Opinion · Otras miradas

Las razones de MásPaís

Mario Martínez Zauner

Antropólogo e historiador

Al mismo tiempo que Pablo Iglesias y Juan Luis Cebrián charlaban en el Círculo de Bellas Artes, en la presentación de un libro con título provocador, Cal viva, Íñigo Errejón desenterraba su proyecto de MásPaís en la sede madrileña de UGT para mostrarse a la nación como un hombre cargado de razones.

La coincidencia es notable, puesto que la referencia en sede parlamentaria a esa “cal viva” escenificó públicamente el primer enfrentamiento entre dos de los fundadores de Podemos, antaño amigos, ahora rivales. Por aquel entonces, en marzo de 2016, Iglesias no estaba dispuesto a permitir que Podemos apoyara un pacto entre PSOE y Ciudadanos, así que lo hizo saltar por los aires ante el estupor de Errejón.

Tres años, dos elecciones generales y una moción de censura después, el líder de MásPaís ha decidido retornar al Congreso, seguramente con la intención de consumar lo que no pudo llevar a cabo entonces: pactar con PSOE y Ciudadanos y demostrar que las fuerzas de cambio son también disruptivas en las formas y en su capacidad para llegar a acuerdos.

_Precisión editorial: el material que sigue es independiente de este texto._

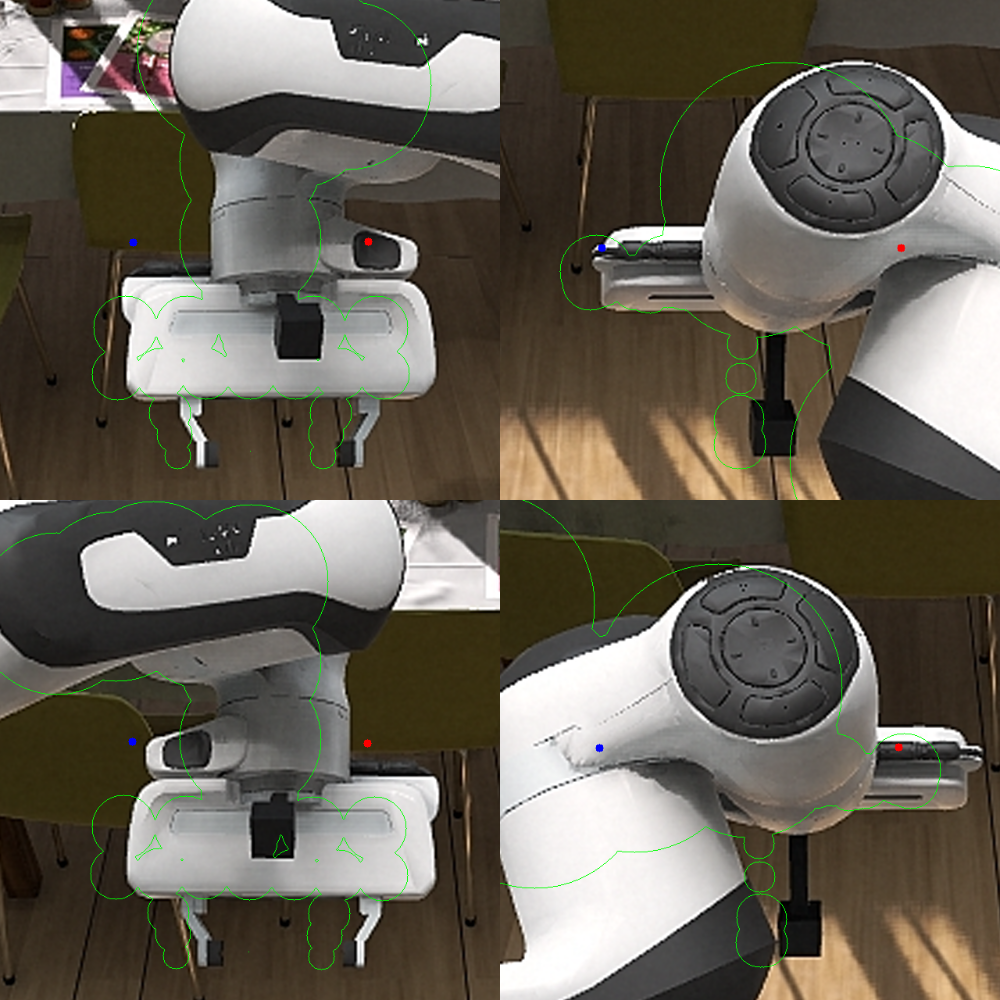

Por lo que parece, Errejón cree firmemente que puede reconstruir el lazo comunitario y renovar el pacto social mediante un patriotismo verde y transversal al que se sumen conservadores y radicales. Un “ni rojos, ni azules” resuelto por la vía ecologista y feminista.

El problema es que la irrupción de MásPaís se produce en un contexto muy revuelto y bajo algunos antecedentes inquietantes: la aprobación por parte de MásMadrid de la Operación Chamartín; la sintonía de intereses entre el PSOE y la CEOE; la invitación explícita desde el entorno de Sánchez (y el propio Sánchez) a la concurrencia electoral de Errejón; o las acusaciones de traición desde la militancia de Unidas Podemos por haber roto el imperativo de “¡Unidad!” proclamado en Vistalegre II.

Todo ello ha obligado a Errejón a aparecer ante la opinión pública como un hombre cargado de razones. En primer lugar, como razón numérica: el desencanto por las negociaciones fallidas entre PSOE y UP conduce a una hipotética abstención que MásPaís podría recuperar para la causa progresista. Segundo, como razón instrumental: la presencia de MásPaís en el Congreso permitiría desbloquear el acuerdo entre liberales y socialdemócratas. Y tercero, como razón de Estado: el país necesita de una fuerza capaz de armonizar las necesidades de la mayoría con los intereses de una minoría mediante una institucionalidad fuerte y decidida.

MásPaís nace así como un partido de orden, bajo el auspicio de una “unidad de destino” (hasta ese punto llega la teorización del patriotismo democrático en autores del entorno errejonista como Clara Ramas). La hipótesis populista, basada en la conquista hegemónica de una “democracia radical” mediante la construcción de pueblo por su confrontación con las élites, según el esquema arriba/abajo, ha mutado. Ahora se trataría de un patriotismo transversal, una especie de paraguas de color verde para defender la soberanía e impulsar una refundición nacional. Años después del proyecto nacido de las plazas, emerge así una vía de resignificación progresista de la bandera, lo cual presenta dos peligros: jugar en el terreno de los símbolos nacionales, donde las derechas se mueven con mucha más soltura; y empobrecer el proyecto verde y feminista, subsumido en una proyección patriótica inconcreta.

Las elecciones de noviembre decretarán si las razones de Errejón resisten la contienda o bien se caen por su propio peso. La razón numérica podría acabar debilitando al bloque progresista; la razón instrumental podría acabar sirviendo únicamente a los intereses liberales, obviando los socialdemócratas; y la razón de Estado podría fagocitar la empresa progresista, como tantas veces le ha pasado al PSOE desde hace cuarenta años. Solo quedaría entonces lamentarse, por haber puesto el gobierno en bandeja a la sinrazón de las derechas, y por haber dejado en un segundo plano la razón poética del pueblo.